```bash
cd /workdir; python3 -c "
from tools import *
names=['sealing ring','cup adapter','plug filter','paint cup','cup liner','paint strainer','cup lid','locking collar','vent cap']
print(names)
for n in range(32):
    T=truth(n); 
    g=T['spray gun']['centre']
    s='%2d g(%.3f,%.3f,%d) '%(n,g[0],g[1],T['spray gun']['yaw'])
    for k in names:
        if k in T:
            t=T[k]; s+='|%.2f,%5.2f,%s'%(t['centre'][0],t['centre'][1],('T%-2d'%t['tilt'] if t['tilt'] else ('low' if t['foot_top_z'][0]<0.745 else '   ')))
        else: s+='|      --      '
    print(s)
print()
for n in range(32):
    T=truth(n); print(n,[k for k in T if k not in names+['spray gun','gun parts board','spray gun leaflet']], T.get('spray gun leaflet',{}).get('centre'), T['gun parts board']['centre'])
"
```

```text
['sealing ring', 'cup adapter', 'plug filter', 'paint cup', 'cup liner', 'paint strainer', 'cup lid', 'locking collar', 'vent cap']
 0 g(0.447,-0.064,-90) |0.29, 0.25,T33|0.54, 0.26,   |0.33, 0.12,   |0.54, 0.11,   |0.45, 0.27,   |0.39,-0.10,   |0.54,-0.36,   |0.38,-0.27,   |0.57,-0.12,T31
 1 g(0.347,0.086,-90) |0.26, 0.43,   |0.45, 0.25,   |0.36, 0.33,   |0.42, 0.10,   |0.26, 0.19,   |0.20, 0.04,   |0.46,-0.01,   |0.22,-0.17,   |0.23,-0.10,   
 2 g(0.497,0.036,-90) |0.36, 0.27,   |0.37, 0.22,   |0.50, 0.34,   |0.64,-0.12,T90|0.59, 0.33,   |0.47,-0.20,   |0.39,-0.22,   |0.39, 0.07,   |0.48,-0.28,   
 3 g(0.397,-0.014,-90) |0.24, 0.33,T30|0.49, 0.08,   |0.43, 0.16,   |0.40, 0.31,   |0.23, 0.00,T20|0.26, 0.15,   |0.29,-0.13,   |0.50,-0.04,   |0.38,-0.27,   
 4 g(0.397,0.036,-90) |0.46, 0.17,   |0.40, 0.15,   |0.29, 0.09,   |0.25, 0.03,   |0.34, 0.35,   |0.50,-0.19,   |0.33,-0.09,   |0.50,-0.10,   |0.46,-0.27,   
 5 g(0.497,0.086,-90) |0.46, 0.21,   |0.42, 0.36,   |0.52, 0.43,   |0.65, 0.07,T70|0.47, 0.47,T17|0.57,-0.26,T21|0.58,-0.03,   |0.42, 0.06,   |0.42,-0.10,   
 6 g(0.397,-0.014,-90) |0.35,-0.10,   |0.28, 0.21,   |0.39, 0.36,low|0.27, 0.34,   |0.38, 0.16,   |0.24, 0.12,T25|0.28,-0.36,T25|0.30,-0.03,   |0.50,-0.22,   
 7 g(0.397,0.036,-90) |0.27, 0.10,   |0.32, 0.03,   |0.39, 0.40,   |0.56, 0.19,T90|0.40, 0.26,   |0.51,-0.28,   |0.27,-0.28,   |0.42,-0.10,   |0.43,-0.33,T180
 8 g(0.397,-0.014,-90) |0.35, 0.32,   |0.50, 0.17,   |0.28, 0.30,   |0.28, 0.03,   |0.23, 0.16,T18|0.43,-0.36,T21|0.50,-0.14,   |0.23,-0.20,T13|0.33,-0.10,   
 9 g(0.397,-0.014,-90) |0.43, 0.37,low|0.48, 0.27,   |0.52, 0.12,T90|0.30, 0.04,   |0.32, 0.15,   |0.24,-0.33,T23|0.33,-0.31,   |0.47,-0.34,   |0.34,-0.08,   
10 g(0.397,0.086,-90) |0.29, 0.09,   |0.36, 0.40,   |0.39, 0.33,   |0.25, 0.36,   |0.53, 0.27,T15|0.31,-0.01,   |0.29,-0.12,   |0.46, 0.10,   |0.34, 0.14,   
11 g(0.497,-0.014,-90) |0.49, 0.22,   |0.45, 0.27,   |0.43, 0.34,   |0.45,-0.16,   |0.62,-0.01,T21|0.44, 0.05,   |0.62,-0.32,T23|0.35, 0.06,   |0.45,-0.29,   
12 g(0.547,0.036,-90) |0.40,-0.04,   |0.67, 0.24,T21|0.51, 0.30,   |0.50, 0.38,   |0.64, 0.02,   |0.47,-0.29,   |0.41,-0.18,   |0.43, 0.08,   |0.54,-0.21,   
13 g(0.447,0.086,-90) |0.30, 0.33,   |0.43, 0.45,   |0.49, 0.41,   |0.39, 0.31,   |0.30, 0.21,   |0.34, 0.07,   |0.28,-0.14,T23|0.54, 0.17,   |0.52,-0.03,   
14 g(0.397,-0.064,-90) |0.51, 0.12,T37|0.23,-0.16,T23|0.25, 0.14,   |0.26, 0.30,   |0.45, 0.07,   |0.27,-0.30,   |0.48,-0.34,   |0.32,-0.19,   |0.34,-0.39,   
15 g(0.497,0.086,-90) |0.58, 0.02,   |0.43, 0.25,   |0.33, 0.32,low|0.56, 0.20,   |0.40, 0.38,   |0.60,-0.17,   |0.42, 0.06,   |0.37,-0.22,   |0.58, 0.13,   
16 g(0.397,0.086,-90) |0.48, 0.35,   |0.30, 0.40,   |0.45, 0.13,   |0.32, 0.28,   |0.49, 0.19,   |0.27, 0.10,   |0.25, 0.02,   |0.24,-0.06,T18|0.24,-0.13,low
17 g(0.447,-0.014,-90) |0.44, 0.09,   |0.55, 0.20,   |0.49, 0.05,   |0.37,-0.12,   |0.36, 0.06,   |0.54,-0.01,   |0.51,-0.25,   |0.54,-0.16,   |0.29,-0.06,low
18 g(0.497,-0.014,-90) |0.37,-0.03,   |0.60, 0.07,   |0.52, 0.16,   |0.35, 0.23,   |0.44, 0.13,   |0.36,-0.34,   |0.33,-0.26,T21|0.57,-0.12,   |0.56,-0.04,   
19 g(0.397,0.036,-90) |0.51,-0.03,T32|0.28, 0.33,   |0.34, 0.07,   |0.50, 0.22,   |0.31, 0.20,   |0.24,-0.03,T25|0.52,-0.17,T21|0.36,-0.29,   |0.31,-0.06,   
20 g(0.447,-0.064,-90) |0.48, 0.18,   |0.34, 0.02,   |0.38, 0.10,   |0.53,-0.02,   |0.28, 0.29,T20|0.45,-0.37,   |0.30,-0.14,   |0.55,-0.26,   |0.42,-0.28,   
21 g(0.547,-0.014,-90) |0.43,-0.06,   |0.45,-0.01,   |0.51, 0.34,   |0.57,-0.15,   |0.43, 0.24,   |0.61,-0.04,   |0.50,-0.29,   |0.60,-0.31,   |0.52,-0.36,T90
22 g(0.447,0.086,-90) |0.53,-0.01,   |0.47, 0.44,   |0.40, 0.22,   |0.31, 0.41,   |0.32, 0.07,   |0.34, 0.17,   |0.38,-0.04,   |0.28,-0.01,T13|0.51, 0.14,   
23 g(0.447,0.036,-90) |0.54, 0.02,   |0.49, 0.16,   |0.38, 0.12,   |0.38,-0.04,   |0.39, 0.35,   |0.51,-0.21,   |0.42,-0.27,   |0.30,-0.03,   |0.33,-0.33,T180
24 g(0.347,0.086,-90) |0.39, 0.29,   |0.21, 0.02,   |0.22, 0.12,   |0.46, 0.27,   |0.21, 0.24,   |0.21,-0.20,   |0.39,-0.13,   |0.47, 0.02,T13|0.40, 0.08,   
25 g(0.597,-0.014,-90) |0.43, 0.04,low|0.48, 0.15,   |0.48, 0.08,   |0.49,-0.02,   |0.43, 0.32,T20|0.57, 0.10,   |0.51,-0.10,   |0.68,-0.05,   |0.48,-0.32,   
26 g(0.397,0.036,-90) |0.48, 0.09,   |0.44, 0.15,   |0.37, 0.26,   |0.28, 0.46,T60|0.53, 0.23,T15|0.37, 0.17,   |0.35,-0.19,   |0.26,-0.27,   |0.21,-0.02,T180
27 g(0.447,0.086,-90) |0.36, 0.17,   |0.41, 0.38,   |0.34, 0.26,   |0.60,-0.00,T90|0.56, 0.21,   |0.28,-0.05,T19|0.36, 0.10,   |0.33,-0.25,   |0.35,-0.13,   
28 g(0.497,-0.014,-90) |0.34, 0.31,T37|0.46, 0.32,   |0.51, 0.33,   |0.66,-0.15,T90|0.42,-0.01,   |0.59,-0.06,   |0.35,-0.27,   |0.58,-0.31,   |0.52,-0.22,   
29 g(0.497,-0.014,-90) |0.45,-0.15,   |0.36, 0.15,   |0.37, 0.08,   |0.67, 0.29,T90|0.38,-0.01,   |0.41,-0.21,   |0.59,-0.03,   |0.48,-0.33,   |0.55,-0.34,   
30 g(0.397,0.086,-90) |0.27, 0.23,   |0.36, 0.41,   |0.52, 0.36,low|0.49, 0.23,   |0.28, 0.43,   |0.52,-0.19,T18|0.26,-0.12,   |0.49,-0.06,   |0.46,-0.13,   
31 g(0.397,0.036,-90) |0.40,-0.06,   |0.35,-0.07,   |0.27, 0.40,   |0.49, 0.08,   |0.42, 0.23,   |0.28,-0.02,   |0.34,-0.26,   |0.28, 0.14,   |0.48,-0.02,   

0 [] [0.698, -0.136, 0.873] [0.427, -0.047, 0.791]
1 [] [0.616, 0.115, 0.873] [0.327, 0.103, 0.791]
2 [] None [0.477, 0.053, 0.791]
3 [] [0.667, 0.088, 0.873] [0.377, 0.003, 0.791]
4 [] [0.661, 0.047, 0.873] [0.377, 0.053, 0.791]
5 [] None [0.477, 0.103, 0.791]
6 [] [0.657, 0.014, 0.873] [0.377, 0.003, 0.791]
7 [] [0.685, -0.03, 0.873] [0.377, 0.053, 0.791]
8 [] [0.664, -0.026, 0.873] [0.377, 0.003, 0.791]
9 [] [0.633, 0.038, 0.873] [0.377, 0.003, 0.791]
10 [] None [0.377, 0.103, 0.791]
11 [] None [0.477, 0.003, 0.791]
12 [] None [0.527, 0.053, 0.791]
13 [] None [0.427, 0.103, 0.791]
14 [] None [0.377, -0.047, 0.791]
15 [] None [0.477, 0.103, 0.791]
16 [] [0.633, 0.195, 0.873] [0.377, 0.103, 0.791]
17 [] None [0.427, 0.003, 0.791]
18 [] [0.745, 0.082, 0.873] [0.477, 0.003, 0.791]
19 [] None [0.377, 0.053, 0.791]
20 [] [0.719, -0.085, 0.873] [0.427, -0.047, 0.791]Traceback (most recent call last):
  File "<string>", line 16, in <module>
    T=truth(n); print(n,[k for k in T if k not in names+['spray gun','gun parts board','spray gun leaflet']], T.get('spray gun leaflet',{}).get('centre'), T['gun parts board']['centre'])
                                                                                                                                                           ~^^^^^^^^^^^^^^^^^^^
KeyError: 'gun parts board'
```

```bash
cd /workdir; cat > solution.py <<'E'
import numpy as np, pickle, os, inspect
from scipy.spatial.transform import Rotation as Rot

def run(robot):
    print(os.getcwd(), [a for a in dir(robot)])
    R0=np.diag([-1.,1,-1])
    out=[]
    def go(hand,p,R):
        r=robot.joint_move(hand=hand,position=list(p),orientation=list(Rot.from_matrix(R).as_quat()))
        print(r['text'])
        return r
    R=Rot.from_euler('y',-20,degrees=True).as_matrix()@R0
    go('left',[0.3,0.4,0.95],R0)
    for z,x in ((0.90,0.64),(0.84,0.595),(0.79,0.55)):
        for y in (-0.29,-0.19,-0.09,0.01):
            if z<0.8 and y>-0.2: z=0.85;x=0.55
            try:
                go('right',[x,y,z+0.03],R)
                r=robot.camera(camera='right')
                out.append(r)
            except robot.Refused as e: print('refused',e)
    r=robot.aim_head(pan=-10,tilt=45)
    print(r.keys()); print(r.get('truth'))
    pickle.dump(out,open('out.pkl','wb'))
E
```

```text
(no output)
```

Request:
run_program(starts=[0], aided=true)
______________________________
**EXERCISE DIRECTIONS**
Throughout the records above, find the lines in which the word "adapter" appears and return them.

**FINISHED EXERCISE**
names=['sealing ring','cup adapter','plug filter','paint cup','cup liner','paint strainer','cup lid','locking collar','vent cap']
['sealing ring', 'cup adapter', 'plug filter', 'paint cup', 'cup liner', 'paint strainer', 'cup lid', 'locking collar', 'vent cap']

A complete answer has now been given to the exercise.